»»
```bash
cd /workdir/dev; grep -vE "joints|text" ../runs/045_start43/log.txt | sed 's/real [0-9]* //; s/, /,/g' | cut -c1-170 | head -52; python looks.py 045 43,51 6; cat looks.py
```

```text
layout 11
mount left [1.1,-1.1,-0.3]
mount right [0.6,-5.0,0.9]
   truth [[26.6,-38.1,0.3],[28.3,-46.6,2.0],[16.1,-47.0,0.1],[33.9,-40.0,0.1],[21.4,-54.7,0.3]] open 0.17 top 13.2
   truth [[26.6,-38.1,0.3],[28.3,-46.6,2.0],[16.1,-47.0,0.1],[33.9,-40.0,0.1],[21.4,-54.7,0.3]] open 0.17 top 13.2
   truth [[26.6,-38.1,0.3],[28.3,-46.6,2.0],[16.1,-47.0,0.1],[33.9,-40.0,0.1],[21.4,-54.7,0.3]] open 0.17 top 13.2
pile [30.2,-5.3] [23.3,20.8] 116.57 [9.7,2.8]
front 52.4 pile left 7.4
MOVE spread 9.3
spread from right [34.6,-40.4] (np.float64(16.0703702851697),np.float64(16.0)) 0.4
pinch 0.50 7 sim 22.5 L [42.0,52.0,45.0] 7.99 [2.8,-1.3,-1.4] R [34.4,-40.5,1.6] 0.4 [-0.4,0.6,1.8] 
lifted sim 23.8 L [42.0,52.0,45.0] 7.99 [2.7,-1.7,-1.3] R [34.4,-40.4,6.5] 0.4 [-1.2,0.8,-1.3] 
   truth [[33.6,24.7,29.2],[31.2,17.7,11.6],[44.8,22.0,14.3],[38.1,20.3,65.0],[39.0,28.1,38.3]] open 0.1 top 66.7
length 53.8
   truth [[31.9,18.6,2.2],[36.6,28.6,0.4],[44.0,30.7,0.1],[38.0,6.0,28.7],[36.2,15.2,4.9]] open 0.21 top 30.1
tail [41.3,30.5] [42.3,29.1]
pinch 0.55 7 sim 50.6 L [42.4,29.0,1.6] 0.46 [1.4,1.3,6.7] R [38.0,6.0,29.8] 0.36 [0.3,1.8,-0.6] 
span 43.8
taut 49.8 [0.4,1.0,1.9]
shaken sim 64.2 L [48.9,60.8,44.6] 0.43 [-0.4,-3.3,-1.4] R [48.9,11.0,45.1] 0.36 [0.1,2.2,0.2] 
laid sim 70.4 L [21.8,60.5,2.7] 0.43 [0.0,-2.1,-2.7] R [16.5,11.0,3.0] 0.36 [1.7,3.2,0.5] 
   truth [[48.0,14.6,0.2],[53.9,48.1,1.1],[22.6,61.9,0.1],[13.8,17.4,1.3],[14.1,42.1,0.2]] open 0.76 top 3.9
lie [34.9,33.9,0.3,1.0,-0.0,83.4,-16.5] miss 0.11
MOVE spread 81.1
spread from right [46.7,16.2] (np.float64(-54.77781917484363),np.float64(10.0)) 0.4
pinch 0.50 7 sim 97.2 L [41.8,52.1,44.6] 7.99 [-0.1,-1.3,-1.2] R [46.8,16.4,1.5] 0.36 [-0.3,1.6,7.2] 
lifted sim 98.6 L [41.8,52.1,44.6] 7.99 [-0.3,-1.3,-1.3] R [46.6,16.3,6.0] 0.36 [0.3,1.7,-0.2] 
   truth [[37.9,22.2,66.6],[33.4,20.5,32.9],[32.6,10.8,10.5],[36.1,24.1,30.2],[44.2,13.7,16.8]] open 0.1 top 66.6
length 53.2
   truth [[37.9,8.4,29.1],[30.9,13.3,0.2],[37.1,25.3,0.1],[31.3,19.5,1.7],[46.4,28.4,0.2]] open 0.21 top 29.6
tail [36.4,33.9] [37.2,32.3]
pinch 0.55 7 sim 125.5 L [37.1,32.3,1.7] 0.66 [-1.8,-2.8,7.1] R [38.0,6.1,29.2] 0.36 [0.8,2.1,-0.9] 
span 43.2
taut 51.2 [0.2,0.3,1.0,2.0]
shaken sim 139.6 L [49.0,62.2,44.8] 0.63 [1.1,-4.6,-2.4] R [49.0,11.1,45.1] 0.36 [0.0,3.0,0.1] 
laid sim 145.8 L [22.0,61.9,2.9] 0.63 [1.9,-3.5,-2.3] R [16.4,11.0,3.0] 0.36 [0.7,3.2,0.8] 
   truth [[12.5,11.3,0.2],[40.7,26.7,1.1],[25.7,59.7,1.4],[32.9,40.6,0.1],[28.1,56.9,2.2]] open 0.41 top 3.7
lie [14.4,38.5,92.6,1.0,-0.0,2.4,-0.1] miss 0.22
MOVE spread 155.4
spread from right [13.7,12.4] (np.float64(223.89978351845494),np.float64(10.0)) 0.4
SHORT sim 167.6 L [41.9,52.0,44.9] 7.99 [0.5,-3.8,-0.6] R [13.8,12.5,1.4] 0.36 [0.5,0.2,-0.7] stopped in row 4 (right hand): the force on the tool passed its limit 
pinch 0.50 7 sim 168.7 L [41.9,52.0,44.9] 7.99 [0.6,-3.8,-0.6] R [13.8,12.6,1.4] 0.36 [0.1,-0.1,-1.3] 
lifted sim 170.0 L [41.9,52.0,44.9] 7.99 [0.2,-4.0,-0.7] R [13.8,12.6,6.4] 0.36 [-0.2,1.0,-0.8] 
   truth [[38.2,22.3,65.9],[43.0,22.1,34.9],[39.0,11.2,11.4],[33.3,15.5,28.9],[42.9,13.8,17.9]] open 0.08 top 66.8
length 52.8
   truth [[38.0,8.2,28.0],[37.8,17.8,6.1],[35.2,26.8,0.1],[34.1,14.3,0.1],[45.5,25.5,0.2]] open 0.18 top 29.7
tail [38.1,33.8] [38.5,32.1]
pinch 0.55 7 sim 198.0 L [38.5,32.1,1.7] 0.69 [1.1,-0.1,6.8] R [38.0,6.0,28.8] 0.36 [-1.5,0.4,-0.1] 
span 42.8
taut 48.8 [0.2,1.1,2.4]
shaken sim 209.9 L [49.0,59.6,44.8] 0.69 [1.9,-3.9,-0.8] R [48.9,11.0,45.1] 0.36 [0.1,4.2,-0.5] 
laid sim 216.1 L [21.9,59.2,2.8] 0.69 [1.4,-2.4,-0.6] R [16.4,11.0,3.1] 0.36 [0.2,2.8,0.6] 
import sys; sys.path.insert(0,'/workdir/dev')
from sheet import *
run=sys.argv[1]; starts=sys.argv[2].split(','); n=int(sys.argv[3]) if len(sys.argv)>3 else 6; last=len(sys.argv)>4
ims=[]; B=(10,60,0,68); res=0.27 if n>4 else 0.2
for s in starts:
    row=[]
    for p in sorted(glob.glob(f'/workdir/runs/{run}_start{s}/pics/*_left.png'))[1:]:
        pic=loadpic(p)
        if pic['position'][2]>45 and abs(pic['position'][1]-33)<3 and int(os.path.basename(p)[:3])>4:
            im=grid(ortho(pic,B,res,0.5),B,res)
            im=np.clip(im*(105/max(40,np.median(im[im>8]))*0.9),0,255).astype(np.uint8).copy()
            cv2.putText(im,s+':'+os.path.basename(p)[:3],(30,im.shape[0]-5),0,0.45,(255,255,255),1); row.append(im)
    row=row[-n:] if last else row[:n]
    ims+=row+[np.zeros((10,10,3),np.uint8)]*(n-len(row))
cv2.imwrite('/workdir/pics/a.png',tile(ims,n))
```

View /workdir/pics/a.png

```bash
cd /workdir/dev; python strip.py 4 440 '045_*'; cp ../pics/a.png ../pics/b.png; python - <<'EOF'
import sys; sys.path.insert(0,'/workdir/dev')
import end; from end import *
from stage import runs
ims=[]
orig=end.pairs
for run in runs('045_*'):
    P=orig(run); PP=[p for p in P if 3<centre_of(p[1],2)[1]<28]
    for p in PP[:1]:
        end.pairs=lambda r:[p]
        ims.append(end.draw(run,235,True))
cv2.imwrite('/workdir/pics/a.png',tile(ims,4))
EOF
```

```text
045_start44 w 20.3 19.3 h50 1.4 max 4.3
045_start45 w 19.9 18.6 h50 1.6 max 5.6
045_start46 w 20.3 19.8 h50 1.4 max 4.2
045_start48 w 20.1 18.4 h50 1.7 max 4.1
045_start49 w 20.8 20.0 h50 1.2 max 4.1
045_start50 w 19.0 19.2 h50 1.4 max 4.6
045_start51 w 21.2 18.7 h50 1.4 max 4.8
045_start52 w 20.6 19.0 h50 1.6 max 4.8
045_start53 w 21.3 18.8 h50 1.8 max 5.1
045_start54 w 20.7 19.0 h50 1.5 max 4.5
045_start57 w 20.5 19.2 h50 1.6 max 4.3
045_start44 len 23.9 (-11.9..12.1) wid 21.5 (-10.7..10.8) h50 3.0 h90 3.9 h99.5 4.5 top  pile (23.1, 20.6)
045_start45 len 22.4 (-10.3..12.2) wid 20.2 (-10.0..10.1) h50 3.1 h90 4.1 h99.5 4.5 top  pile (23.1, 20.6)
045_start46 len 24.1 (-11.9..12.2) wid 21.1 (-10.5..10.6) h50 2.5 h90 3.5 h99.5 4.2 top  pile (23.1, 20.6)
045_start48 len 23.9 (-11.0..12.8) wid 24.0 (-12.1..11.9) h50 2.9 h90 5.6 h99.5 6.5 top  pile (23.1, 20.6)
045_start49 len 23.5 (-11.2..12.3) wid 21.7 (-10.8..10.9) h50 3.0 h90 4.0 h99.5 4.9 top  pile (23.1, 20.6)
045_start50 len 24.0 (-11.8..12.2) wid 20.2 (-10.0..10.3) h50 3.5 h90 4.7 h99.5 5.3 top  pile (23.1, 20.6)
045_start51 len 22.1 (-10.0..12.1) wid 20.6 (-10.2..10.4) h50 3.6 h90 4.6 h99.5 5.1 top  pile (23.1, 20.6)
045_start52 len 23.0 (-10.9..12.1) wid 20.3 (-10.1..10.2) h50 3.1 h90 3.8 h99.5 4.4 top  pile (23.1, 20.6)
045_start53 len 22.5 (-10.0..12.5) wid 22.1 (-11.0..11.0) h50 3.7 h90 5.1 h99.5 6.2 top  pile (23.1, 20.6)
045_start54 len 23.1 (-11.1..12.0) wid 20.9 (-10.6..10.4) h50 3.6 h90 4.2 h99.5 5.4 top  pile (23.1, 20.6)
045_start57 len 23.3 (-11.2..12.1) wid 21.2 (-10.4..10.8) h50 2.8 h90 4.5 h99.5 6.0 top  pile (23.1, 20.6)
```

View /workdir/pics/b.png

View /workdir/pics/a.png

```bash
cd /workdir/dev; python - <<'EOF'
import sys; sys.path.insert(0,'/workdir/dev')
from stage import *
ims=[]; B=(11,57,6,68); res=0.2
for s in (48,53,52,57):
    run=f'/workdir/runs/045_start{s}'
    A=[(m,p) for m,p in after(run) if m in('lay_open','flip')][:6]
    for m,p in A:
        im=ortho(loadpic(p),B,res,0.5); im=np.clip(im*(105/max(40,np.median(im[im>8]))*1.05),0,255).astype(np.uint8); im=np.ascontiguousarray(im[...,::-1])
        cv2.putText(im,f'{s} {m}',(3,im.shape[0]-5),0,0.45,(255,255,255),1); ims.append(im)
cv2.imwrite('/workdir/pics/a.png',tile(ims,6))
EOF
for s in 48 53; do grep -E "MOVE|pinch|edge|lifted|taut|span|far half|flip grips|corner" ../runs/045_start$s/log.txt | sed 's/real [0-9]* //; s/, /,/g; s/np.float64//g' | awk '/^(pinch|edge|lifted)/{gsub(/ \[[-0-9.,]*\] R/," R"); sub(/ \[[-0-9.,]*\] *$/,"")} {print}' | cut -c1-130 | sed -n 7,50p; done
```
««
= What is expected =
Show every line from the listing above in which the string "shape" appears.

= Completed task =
            cv2.putText(im,s+':'+os.path.basename(p)[:3],(30,im.shape[0]-5),0,0.45,(255,255,255),1); row.append(im)
        cv2.putText(im,f'{s} {m}',(3,im.shape[0]-5),0,0.45,(255,255,255),1); ims.append(im)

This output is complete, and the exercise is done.